The foetus and maternal blood flow is not joined by blood vessels but separated by the placenta. If this was not the case then the mother’s immune system would reject the foetus like any other foreign material and also the blood pressure of the mother is too high compared to that of the foetus that it would damage and burst open the foetal blood vessels and kill the foetus.
- Name one chemical stored in the placenta.
Calcium
-
How does the mother get rid of (i) CO2 (ii) Urea, entering to blood from the foetal blood (iii) Which substances give “passive immunity” to foetus?
The CO2 and urea from the foetal blood pass through the placenta and enter the blood of the mother. The mother’s blood then carry the CO2 to the lungs through which it is exhaled and urea to the kidneys through which it is excreted in urine. Maternal antibodies (MatAb) such as Immunoglobulin G provide “passive immunity” to the foetus.
Amendment 5
State correctly where oxytocin comes from.

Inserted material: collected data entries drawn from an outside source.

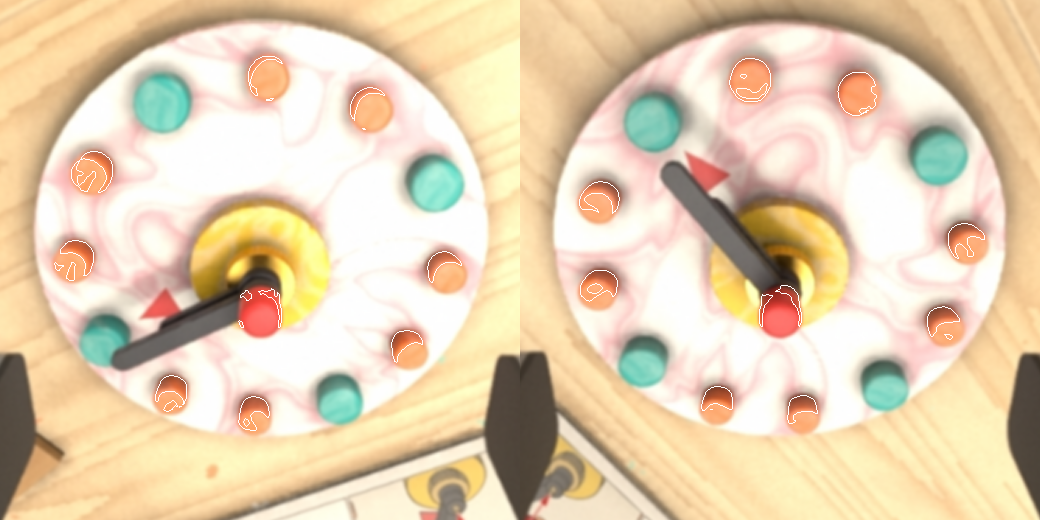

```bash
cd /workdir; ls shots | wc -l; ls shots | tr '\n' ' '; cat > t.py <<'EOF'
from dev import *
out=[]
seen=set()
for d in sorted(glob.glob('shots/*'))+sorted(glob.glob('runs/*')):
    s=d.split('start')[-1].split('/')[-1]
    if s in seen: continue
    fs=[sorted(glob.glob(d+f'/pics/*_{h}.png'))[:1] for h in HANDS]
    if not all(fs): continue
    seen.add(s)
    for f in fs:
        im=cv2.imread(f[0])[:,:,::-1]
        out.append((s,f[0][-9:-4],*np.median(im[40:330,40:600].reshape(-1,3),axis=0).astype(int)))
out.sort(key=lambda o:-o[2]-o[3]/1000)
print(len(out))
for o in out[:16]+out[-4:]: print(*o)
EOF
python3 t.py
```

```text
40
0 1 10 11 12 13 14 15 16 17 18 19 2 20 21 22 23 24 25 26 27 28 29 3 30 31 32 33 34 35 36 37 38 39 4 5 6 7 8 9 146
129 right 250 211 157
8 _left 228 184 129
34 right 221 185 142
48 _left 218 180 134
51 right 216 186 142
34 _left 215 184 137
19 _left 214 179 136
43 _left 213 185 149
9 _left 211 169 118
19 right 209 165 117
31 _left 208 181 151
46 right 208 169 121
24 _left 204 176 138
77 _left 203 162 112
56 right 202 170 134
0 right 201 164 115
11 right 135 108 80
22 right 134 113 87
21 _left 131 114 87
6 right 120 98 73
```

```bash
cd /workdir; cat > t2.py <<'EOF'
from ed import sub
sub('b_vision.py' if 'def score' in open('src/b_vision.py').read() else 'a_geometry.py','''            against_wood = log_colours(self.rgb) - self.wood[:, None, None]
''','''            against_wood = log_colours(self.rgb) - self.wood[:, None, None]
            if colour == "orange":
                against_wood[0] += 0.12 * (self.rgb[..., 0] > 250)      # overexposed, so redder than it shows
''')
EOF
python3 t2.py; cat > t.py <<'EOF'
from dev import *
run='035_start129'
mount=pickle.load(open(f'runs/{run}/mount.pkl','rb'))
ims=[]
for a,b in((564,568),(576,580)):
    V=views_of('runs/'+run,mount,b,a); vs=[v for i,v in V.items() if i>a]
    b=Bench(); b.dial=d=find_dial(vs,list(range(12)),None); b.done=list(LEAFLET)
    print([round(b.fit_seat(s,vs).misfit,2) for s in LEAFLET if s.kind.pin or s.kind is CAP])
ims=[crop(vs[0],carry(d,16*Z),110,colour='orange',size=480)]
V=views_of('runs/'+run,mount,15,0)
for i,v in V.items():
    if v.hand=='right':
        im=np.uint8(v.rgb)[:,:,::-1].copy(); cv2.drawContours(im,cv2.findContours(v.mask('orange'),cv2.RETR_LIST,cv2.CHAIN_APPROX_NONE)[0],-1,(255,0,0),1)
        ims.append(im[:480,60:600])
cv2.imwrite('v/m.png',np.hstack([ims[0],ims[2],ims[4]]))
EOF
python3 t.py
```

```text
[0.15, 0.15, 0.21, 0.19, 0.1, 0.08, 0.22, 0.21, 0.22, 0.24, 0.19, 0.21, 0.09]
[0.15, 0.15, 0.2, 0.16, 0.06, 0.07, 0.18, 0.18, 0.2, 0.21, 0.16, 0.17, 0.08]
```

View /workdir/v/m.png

Oxytocin is secreted by the posterior pituitary gland and prostaglandins in the placenta.
Amendment 6
Bibliography
Boyle, M and Senior, K . (2002). Biology. London: Harper Collins Publishers Limited. P 446-462.
Kent, M . (2000). Advanced Biology. Oxford: Oxford University Press. P 246-261.
Tortora, G.J. and Derrickson, B. (2007). Principles of Anatomy and Physiology. United States of America: John Wiley & Sons, Inc. P 1057-1089.